Figure 3. Model of sequential assembly upon TLR/IL1-R signaling

a, Upon ligand binding, TLR/IL-1Rs, including the cytoplasmic TIR domains, are dimerized or oligomerized. This results in the recruitment of other TIR containing adaptor proteins. In this case, MyD88 is recruited to the receptor complex and the death domain is oligomerized. In the presence of IRAK4, the death domain of IRAK4 (I4¹) can be recruited to the oligomerized MyD88 DDs through the three interfaces (M³, M⁴, M⁶) and quickly forms the binary Myddosome complex. Downstream kinases (IRAK2 in this case, but IRAK1 as well) can then be recruited in a similar fashion and signaling is triggered. b, A model of the TLR receptor signaling complex that recruits the MyD88: IRAK4: IRAK2 complex with proteins drawn in scale. TLRs: cyan and green (PDB code 3FXI for the extracellular domain of TLR4 and PDB code 2J67 for the TIR domain of TLR10). MD2: yellow and magenta (PDB code 3FXI in complex TLR4). Orange: the MyD88: IRAK4: IRAK2 complex. Red: the IRAK4 kinase domain (PDB code 2NRU). Blue: the IRAK2 kinase domain using that of IRAK4.

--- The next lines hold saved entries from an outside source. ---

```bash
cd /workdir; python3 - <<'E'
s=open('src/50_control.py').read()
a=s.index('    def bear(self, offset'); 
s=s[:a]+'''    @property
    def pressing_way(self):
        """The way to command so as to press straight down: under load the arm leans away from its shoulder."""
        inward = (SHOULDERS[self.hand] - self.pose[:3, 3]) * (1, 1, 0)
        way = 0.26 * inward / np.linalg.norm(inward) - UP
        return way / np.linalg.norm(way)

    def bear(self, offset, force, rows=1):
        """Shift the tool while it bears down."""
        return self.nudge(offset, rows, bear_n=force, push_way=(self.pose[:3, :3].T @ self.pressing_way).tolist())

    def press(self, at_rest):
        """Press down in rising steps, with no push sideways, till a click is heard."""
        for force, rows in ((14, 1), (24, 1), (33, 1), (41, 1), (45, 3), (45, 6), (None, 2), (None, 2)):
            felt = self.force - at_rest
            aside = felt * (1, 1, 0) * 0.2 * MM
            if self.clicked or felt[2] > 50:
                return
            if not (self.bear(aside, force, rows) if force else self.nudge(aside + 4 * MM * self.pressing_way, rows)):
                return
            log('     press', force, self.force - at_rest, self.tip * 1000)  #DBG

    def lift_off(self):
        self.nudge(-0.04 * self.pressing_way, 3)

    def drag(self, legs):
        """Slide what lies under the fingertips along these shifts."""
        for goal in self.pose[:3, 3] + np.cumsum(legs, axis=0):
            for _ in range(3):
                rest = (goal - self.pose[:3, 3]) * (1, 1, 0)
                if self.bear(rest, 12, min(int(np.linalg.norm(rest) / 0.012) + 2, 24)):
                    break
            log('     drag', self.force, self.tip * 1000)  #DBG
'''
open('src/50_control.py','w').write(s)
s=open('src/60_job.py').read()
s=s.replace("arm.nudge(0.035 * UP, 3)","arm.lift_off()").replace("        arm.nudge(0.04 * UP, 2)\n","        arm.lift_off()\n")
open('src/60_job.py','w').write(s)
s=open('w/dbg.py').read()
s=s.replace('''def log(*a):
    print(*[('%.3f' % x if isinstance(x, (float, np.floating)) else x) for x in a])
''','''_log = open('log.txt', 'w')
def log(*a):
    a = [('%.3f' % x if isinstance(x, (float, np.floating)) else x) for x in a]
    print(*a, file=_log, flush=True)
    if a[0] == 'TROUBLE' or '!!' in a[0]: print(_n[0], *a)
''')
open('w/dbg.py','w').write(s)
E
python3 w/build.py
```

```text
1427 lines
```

Figure 4. Common architecture in Drosophila Toll signaling and DD assembly in general

a, Superposition of Tube: Pelle (green and cyan) and IRAK4: IRAK2 (yellow and brick red) complexes. b, A model of the dMyD88: Tube: Pelle complex in both ribbon and surface representations. Pelle is colored in cyan. Tube is colored in green except that the H2-H3 loop insertion (H2′ and H2″) is in blue and the H4-H5 loop is in yellow. The model of dMyD88, obtained based on the MyD88 DD structure but without modeling the insertion in the H1-H2 loop, is colored in magenta except that the H1-H2 loop is in red. c, Enlargement of the dMyD88: Tube interface. Residues important for dMyD88: Tube complex formation are shown in sticks. Note that the real H1-H2 loop of dMyD88 is 6 residues longer than that in the model. d, Superposition of the type I, II, and III interactions in the MyD88: IRAK4: IRAK2 and the PIDD: RAIDD complexes. The resultant angular differences are labeled. e, Planar arrangement of the PIDD: RAIDD complex. R: RAIDD; P: PIDD. Subunits in one strand of the double helix are labeled as R and P while those in the other strand are labeled R′ and P′. f. The helical symmetry is shown in a helical wheel representation with each ball representing a molecule and looking down the helical axis. Note that two helical strands are present in the complex. g, Surface representations of the two helical strands in the PIDD: RAIDD complex. The lower strand is about 5 Å lower than the higher strand, but they can be superimposed well. The lower strand (left) plus the higher strand (middle) equals the PIDD: RAIDD complex (right).